Average Temperature Departure from Normal
Percent of Normal Precipitation
Midwest Drought Monitor
Midwest Flooding

Midwest Weekly Highlights - May 1-10, 2009


Seasonable Temperatures

Temperatures across the region were seasonable. The region experienced a mix of above and below average days but few daily records. The records were either record low maximum or record high minimum temperatures. On average, the first ten days of May ranged from 5°F below normal in northwest Minnesota to 4°F above normal in northeast Ohio (Figure 1). Areas with average temperature departures above 3°F were located in eastern Wisconsin, southern and eastern Ohio, and extreme southeastern Kentucky.
 

Precipitation

May precipitation to date has been focused on the southern parts of the midwest. Rainfall totals reached 300% of normal in southern Kentucky. Totals reached 200% of normal in the southern half of Missouri, most of Kentucky, and the extreme southern edges of Illinois, Indiana, and Ohio. Small areas of southeastern Wisconsin and west central Michigan also exceeded 200% (Figure 2).

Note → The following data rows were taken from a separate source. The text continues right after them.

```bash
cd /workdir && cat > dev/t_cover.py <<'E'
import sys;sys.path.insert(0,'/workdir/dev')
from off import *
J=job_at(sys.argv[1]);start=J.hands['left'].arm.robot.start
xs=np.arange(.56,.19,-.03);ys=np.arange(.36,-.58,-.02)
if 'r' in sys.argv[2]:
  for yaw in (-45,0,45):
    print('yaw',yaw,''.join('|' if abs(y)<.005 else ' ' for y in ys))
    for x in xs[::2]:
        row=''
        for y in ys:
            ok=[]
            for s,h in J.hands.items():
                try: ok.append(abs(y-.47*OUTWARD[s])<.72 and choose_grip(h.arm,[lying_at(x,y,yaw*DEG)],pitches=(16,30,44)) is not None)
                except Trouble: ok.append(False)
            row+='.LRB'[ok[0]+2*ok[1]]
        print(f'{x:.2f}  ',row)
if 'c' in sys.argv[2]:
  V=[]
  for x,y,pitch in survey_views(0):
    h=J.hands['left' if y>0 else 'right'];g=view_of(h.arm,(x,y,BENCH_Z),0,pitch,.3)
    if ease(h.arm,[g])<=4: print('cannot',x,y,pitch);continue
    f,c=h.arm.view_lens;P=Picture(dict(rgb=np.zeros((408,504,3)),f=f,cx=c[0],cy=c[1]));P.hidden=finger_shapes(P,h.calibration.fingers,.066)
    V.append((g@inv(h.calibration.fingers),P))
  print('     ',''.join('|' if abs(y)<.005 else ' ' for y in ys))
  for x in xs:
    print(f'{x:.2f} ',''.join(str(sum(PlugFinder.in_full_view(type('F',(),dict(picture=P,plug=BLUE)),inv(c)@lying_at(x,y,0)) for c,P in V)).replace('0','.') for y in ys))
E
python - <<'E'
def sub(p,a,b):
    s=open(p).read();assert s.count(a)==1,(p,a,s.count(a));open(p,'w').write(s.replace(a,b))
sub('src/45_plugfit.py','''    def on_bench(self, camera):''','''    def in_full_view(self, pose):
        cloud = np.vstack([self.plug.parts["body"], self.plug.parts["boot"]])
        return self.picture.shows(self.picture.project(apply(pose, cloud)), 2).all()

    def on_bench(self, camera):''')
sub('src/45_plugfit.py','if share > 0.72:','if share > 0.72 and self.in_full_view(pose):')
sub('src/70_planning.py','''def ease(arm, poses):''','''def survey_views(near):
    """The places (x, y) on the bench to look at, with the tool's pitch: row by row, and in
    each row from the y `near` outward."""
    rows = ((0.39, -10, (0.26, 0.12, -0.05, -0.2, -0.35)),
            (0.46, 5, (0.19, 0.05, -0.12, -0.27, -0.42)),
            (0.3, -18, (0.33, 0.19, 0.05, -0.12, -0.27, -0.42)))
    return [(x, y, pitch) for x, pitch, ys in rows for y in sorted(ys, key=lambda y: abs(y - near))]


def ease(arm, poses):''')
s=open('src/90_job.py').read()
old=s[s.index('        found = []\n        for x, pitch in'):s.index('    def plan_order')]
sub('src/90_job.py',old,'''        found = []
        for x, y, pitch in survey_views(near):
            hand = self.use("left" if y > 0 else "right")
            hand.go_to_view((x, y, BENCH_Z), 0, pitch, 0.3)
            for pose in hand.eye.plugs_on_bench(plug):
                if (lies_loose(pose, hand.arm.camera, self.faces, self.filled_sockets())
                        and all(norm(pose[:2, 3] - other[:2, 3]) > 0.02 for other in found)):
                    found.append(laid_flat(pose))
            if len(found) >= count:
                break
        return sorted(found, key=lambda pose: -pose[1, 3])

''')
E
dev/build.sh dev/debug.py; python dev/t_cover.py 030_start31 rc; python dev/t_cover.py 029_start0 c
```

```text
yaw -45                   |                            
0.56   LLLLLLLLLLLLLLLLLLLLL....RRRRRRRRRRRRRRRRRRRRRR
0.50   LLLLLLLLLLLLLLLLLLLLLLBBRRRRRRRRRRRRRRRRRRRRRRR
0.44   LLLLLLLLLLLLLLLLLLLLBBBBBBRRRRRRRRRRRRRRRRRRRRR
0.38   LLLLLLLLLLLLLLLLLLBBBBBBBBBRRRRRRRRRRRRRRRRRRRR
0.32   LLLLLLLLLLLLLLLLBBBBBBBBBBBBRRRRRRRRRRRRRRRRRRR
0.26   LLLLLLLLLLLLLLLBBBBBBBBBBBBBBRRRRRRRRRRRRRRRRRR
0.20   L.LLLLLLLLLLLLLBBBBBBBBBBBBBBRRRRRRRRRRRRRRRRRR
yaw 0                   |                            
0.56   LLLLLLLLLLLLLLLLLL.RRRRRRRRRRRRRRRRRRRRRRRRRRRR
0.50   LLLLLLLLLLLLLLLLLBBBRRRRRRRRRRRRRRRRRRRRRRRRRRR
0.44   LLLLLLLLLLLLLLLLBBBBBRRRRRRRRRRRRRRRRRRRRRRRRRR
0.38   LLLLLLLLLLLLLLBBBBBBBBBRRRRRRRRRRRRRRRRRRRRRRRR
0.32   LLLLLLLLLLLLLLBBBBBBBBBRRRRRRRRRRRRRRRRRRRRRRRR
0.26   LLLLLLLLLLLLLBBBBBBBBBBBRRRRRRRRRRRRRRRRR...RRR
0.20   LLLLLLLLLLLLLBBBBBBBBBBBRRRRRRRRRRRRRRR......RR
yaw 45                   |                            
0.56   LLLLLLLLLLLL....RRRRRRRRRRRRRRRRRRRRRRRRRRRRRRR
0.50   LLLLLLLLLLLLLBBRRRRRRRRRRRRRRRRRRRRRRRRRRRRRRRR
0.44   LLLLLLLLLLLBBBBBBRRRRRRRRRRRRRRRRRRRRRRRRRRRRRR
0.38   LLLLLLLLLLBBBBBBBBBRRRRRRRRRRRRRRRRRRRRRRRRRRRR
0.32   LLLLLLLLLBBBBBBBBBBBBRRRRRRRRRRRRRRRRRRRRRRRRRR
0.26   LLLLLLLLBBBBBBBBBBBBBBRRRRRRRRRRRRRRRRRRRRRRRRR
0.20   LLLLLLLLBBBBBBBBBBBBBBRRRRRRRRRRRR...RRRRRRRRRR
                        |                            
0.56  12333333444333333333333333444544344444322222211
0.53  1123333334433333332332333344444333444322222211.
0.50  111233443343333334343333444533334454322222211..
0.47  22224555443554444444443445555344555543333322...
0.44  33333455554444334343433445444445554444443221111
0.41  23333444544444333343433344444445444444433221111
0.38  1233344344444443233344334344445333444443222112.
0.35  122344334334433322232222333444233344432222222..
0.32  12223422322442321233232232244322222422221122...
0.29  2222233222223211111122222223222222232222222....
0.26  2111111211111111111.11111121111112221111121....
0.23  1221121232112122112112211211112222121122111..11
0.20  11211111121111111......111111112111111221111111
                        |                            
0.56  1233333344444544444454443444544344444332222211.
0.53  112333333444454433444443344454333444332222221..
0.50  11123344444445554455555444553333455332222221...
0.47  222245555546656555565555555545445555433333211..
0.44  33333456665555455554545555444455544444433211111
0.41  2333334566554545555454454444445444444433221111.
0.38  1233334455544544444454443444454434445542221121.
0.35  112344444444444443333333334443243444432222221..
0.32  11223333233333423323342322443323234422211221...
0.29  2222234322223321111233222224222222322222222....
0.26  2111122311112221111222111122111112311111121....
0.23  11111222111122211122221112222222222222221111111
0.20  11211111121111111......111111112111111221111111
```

Drought conditions in southeast Minnesota and northwest Wisconsin persisted (Figure 3). At the other extreme, wet soils in Illinois and Indiana continued to hamper the spring planting of corn. Planting of Illinois corn is typically 84% complete by the first week of May, but is only 10% done this year. Indiana corn planting is at 11% compared to the normal of 70%. Missouri, Kentucky, Ohio, and Michigan are also behind schedule. Farmers in Iowa, Minnesota, and Wisconsin have taken advantage of drier weather to get their corn in the ground.
 

Weather Fatalities

Five deaths in the region were blamed on the May 8 weather. Tornadoes were responsible for three deaths, the first such deaths of the season. Two additional deaths were attributed to a severe thunderstorm.

An EF2 tornado moved across Webster and Dallas counties just outside Charity, Missouri causing one fatality. The 400-yard wide tornado carved an intermittent path for 4 miles. Near Kirksville, Kentucky (Madison County), two people were killed when their mobile home was picked up and thrown by an EF3 tornado.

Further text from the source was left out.